Se desta forma for, sendo que não empreenderei esforço para prová-lo agora, a pesquisa sobre a formação da sociedade e do direito no Estado Moderno, principalmente quando este tem a expressão máxima da burguesia nos momentos de suplantação do modelo de Estado medievo, que estava desgastado e falido, empreendida por Weber, considera que neste momento era fundamental para o ordenamento da nova sociedade que o direito formal se constituísse enquanto maneira hegemônica ou, no mínimo, fundamental para a mudança de paradigma de uma sociedade que era, até então, estamental e regrada por normas muito rudimentares para os avanços e interesses que estavam em relevância agora, sobrepostos sobre os princípios de liberdade, igualdade e fraternidade e a construção de uma lógica racionalista, esta nova sociedade abole os direitos estamentais e torna, no quadro jurídico-formal, diagnosticado como o princípio para os próprios privilégios estamentais, todos os cidadãos iguais. Com o decorrer da construção deste Estado, sob a ótica das Ciências Humanas e do olhar social, esta nova igualdade, já não tão nova assim, era obsoleta para a efetiva transformação social. A liberdade e a igualdade jurídica não eram o suficiente para sustentar a emancipação de todo o quadro social e, desta forma, surge a demanda por um racionalismo material, que sustentasse a igualdade jurídica então composta e que fundamentasse o avanço necessário para a prática do bem-estar social.
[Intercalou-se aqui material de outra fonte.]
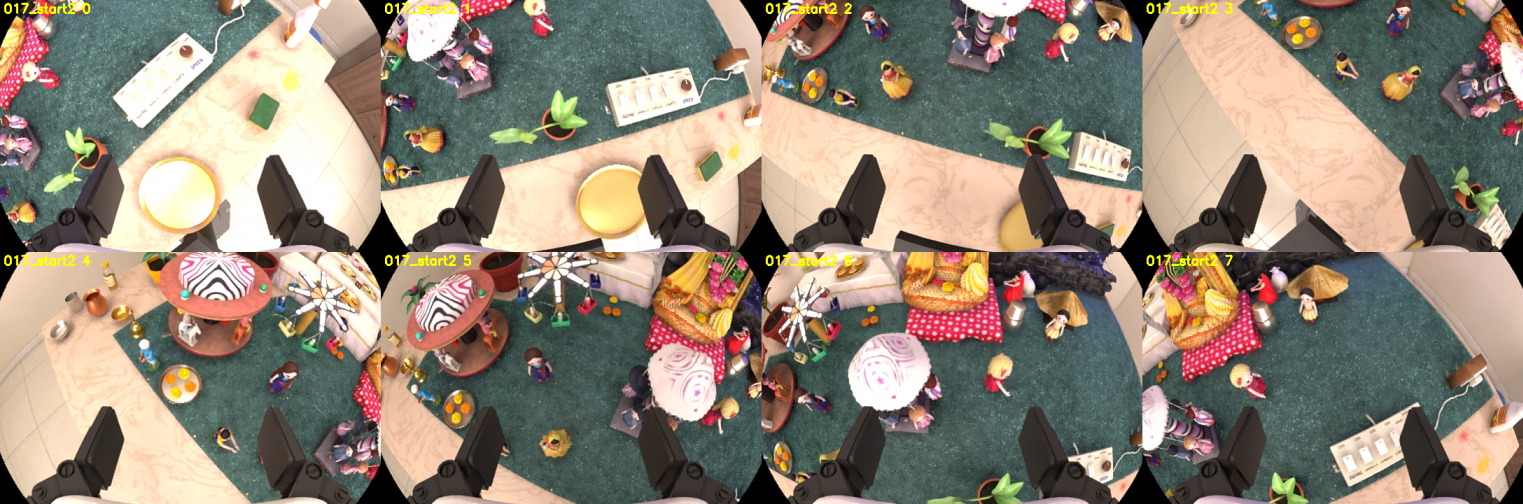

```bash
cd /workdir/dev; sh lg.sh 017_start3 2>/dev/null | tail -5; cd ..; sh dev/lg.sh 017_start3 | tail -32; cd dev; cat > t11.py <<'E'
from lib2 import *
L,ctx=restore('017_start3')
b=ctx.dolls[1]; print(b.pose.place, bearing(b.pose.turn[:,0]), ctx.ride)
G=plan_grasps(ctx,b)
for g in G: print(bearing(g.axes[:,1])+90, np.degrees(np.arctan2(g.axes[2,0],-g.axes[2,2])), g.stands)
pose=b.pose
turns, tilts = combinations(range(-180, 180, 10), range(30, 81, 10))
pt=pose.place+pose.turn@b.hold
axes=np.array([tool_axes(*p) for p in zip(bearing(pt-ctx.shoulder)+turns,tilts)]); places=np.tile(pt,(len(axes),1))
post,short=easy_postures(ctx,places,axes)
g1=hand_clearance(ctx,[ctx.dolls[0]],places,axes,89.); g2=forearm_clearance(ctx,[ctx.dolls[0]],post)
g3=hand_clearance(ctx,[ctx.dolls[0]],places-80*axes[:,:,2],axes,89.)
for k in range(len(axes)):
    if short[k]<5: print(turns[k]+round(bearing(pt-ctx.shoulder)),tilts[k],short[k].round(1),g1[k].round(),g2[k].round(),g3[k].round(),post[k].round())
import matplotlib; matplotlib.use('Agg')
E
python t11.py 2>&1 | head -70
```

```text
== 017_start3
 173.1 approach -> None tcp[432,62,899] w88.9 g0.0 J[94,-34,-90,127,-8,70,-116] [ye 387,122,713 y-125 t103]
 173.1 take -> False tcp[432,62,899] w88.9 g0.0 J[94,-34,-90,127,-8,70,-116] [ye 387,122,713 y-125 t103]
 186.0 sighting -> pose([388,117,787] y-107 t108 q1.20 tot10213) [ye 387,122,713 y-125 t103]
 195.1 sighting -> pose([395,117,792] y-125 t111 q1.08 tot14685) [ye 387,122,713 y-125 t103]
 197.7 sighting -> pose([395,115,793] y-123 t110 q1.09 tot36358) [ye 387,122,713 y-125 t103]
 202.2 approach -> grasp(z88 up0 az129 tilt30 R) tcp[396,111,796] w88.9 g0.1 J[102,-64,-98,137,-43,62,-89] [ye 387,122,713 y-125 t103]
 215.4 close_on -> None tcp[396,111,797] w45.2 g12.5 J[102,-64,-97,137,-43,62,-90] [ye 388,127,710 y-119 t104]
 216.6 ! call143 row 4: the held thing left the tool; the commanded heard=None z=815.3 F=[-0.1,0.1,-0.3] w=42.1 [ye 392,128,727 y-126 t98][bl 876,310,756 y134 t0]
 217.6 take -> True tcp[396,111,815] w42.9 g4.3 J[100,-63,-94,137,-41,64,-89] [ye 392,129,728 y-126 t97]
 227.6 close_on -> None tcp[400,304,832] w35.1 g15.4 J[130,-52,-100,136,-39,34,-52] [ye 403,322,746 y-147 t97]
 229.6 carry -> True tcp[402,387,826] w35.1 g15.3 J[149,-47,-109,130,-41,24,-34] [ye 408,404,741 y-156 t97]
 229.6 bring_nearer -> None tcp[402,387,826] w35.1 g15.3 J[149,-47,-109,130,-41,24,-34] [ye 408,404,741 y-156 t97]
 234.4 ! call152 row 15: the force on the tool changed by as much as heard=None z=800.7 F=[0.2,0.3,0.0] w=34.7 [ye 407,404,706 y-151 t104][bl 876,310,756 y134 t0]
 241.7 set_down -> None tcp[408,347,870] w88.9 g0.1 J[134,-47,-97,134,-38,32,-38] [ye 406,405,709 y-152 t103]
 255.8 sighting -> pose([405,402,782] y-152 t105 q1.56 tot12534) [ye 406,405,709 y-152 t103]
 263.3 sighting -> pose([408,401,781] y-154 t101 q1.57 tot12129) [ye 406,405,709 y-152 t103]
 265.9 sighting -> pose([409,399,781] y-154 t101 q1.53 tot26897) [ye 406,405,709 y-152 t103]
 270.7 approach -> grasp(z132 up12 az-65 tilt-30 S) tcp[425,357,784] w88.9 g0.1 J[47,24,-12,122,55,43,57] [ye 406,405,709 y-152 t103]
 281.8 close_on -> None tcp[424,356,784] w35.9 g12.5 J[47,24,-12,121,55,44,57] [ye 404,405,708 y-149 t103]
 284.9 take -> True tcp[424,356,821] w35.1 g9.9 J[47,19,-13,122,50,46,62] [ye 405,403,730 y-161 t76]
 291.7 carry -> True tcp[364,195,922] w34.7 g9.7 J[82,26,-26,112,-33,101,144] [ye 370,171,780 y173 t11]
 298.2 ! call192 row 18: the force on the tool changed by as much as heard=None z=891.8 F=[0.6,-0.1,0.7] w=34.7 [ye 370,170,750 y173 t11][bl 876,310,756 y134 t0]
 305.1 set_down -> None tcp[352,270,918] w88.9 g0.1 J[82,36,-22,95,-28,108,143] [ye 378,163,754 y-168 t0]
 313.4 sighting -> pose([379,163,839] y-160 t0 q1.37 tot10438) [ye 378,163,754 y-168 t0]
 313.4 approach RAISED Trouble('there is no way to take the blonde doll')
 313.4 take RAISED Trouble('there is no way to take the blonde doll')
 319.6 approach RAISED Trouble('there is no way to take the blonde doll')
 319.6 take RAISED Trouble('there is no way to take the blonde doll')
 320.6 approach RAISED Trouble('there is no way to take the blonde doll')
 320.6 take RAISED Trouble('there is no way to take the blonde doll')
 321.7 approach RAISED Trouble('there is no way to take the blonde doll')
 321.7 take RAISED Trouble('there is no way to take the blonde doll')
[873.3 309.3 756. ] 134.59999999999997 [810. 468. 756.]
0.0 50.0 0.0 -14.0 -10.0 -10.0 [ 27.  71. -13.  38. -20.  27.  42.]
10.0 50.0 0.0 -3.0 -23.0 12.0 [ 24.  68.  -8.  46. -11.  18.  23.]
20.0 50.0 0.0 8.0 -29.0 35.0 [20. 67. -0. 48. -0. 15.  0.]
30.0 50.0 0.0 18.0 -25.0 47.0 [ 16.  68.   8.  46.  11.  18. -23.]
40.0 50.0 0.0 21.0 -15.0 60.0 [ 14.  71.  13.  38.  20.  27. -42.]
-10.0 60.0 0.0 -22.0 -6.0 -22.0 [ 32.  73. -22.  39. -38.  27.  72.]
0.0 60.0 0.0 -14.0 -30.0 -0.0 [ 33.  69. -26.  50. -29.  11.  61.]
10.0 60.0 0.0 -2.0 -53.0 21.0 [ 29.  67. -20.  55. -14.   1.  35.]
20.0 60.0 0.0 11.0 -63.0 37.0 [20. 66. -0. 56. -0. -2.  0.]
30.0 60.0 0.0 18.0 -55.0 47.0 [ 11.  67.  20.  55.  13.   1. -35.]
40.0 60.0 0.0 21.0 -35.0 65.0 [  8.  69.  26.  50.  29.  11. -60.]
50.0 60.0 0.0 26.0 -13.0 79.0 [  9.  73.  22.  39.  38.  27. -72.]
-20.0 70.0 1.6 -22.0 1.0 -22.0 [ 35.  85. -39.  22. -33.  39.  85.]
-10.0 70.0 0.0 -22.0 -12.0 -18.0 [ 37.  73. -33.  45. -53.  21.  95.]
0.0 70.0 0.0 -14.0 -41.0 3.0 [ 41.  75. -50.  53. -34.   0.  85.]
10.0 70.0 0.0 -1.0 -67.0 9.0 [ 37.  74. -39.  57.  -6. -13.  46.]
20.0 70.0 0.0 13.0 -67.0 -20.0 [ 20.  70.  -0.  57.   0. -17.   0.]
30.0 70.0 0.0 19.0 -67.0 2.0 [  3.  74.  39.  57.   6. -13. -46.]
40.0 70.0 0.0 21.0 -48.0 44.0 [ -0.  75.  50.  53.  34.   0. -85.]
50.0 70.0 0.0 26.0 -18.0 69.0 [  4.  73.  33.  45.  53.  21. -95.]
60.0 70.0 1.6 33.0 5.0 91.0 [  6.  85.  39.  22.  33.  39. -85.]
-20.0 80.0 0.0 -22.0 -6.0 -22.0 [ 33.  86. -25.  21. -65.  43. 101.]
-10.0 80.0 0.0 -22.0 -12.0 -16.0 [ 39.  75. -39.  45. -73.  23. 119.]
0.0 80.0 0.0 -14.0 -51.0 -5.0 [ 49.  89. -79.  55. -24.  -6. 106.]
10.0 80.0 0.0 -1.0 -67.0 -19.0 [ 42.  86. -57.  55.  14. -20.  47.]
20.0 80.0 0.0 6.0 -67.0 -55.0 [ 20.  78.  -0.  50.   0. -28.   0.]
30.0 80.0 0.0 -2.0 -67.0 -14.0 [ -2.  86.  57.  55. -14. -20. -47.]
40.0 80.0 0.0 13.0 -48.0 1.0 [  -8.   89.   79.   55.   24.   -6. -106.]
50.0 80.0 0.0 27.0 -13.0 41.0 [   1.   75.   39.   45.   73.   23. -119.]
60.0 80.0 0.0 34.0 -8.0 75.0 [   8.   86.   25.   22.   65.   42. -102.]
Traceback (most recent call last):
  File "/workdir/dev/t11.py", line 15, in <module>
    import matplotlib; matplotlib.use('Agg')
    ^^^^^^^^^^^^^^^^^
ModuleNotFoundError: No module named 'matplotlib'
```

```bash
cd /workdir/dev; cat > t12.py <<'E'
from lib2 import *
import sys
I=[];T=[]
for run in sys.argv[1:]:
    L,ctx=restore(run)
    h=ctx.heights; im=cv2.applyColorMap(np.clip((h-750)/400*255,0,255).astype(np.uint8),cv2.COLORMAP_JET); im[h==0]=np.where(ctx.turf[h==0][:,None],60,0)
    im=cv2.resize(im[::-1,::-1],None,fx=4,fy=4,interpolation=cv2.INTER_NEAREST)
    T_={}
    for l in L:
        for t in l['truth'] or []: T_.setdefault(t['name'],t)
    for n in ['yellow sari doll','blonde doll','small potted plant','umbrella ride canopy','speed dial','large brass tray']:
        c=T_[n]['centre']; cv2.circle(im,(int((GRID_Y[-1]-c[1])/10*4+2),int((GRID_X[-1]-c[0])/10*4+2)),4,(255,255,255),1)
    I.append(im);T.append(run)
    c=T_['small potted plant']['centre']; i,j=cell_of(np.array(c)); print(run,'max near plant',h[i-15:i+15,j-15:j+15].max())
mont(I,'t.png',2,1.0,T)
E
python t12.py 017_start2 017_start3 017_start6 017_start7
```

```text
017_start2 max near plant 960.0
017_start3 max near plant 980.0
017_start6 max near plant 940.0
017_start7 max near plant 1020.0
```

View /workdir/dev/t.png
Se antes, na transição da Idade Média para a Idade Moderna, as transformações eram objetivas e se tratavam de questões políticas, as questões sociais que representam a necessidade primeira da sociedade que avança da Idade Moderna para a contemporaneidade é marcada pela subjetividade e, portanto, de difícil demarcação e constante luta social. 
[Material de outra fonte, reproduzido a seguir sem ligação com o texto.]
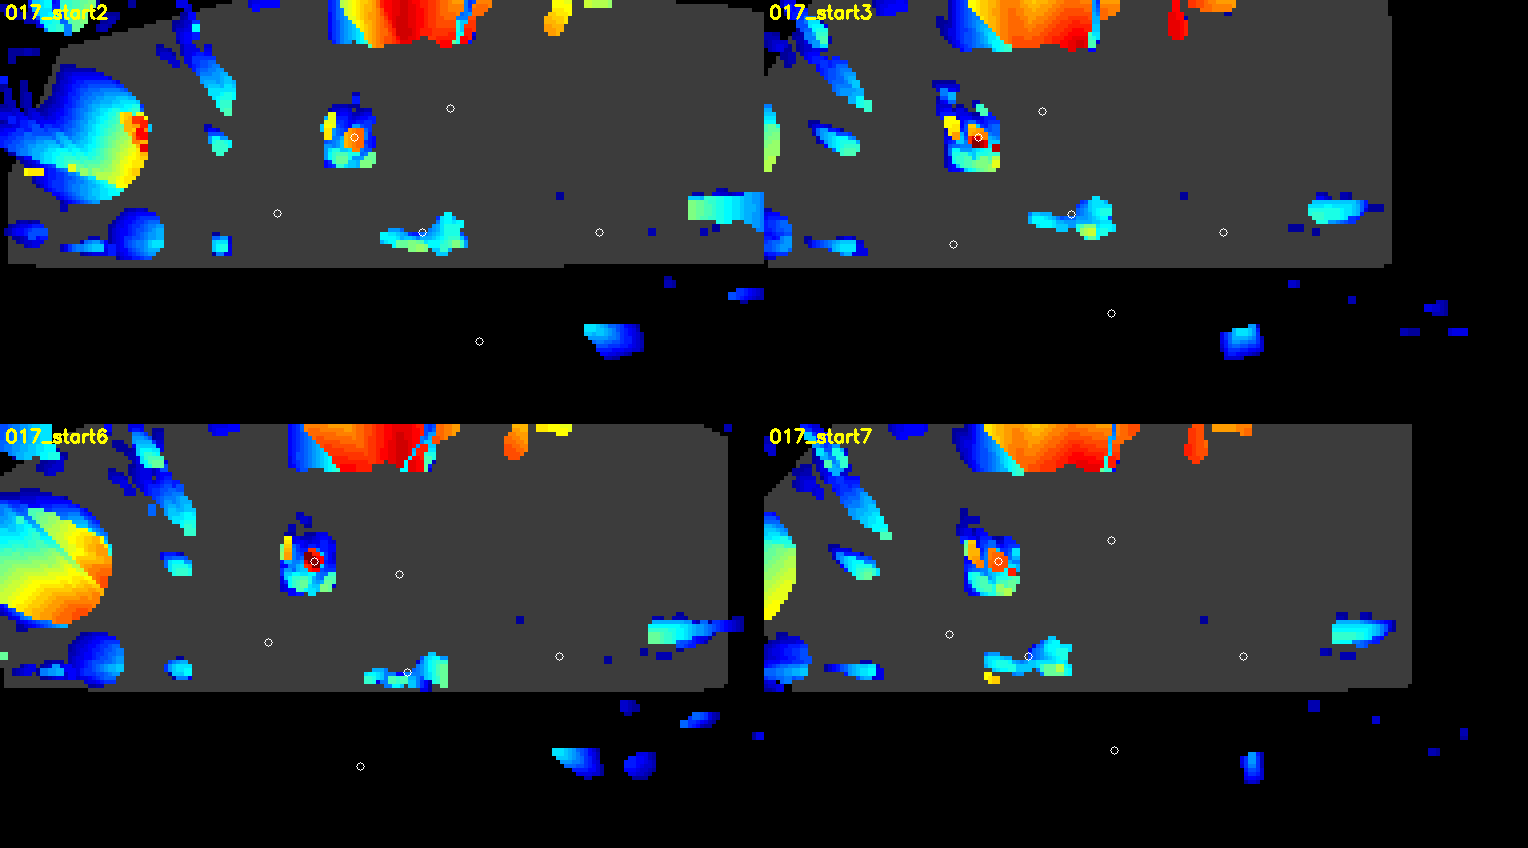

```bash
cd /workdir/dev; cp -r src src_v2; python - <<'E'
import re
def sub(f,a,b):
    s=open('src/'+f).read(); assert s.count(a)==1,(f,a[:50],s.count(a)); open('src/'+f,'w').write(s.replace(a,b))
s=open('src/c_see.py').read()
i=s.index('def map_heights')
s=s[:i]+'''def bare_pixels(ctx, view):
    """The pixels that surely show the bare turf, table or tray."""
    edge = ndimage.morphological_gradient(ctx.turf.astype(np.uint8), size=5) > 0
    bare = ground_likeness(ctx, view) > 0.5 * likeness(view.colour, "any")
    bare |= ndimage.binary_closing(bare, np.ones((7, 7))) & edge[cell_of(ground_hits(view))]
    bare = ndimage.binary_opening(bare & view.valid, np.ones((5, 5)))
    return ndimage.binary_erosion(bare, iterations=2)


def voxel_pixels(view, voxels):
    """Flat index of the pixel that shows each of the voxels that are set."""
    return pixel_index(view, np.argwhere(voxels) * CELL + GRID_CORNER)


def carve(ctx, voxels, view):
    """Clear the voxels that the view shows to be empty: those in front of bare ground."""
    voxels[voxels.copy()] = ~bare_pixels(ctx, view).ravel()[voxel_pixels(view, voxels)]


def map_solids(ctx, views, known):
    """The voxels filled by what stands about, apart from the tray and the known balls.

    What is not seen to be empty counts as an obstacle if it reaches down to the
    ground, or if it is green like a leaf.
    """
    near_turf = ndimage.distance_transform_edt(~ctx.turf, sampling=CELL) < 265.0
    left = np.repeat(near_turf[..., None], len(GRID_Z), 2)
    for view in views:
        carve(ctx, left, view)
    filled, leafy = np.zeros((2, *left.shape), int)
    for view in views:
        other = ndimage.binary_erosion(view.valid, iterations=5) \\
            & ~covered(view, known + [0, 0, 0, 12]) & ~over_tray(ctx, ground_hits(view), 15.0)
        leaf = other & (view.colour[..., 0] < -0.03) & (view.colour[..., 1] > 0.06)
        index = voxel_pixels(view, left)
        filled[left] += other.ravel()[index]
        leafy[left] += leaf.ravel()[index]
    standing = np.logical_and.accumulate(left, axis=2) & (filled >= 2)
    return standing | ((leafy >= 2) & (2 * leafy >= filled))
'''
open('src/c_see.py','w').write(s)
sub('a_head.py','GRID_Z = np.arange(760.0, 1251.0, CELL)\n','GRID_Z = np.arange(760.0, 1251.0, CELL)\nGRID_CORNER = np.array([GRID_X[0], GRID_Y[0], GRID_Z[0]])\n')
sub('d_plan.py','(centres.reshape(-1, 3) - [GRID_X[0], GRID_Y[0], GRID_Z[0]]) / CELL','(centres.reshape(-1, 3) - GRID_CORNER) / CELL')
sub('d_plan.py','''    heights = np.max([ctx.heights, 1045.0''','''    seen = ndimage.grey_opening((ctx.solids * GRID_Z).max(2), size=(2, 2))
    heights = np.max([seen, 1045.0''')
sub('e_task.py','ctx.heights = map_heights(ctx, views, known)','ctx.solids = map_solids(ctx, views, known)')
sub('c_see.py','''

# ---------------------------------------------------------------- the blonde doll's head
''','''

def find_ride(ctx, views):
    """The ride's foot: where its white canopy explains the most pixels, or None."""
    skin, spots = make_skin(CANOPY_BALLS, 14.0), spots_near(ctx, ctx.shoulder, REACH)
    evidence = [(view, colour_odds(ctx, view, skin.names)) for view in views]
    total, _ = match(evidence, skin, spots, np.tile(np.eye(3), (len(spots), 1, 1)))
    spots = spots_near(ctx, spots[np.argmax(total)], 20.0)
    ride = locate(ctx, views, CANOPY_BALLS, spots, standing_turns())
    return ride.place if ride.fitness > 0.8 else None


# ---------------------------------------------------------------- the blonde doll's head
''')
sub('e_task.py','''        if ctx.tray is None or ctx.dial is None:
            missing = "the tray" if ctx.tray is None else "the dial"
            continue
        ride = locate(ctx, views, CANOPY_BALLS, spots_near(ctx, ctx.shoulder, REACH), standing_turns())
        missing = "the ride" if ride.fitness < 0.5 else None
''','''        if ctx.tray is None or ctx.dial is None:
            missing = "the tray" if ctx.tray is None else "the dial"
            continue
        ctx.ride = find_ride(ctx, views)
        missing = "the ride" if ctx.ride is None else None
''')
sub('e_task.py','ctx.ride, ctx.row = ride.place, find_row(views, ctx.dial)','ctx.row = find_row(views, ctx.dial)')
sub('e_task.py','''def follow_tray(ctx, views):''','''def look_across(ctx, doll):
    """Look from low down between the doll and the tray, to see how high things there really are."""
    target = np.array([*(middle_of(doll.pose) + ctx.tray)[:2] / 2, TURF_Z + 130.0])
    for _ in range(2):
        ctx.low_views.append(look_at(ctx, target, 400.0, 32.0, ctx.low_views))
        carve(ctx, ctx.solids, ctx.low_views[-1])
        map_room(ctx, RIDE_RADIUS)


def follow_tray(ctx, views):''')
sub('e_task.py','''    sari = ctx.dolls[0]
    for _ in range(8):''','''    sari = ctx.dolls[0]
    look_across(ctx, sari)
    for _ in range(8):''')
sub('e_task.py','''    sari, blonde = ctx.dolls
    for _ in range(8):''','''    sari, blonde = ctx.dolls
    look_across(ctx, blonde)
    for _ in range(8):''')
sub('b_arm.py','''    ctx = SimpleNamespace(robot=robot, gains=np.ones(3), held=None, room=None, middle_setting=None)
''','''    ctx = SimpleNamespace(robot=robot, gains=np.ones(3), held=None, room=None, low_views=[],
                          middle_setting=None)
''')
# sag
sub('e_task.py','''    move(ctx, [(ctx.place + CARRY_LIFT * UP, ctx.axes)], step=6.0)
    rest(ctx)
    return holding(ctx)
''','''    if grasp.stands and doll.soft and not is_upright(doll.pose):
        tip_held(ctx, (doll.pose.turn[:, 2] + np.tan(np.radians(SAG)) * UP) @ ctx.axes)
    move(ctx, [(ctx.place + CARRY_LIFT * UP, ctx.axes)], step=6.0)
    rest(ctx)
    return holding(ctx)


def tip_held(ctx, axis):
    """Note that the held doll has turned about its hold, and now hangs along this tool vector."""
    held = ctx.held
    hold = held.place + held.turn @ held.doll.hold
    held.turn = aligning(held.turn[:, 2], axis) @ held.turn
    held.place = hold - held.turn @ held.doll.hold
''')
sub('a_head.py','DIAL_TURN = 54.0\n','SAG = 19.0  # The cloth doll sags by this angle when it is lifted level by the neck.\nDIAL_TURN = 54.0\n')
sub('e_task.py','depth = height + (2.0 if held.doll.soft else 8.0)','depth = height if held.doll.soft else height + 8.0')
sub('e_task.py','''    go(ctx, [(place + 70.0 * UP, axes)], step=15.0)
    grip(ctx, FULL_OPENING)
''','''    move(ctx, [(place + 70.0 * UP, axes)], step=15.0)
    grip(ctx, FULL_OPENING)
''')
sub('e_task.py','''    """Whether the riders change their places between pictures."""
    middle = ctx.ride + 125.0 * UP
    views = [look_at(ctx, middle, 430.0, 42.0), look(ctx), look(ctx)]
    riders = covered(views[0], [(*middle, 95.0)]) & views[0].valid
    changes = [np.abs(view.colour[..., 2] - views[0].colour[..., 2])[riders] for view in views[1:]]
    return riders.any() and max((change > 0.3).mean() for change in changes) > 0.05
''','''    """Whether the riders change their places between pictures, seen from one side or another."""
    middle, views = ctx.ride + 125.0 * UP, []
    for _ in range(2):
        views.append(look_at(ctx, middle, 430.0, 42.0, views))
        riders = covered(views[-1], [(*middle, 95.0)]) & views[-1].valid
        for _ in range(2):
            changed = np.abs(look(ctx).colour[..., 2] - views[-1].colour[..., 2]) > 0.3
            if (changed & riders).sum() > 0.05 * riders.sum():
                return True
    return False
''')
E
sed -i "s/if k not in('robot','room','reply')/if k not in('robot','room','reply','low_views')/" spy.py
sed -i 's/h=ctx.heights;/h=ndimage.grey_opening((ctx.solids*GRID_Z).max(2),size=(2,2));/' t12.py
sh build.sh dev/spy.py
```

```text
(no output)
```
A razão formal e a razão material constituem o pensamento do homem contemporâneo, não de forma a constituir uma antinomia da qual podemos lançar mão de uma das duas formas, mas como uma constituição una do modo de pensar social e científico. Por mais que um cientista ou um cidadão tome partida de uma das duas formas de razão, negando a outra, ainda assim este estará, no mais extremo dos casos, mesmo que por iluminação divina esteja desprendido desta limitação que a todos os humanos se impõe, do conhecimento até então produzido, limitado ao conhecimento alheio. A razão material e a razão formal são fundamentos de nós mesmos, constituindo um único conceito que nomeio razão ocidental contemporânea. é, nesta perspectiva, por este motivo, que não é único, que "pessoas de camadas mais abastadas podem ser mais "liberais" e pessoas de classes desfavorecidas podem ser mais "conservadoras"", como dito em sala de aula, sem que isso cause um alvoroço ou uma falha na constatação científica. Estes são os fundamentos que norteiam a discussão do caso sob a ótica weberiana aqui apresentada. 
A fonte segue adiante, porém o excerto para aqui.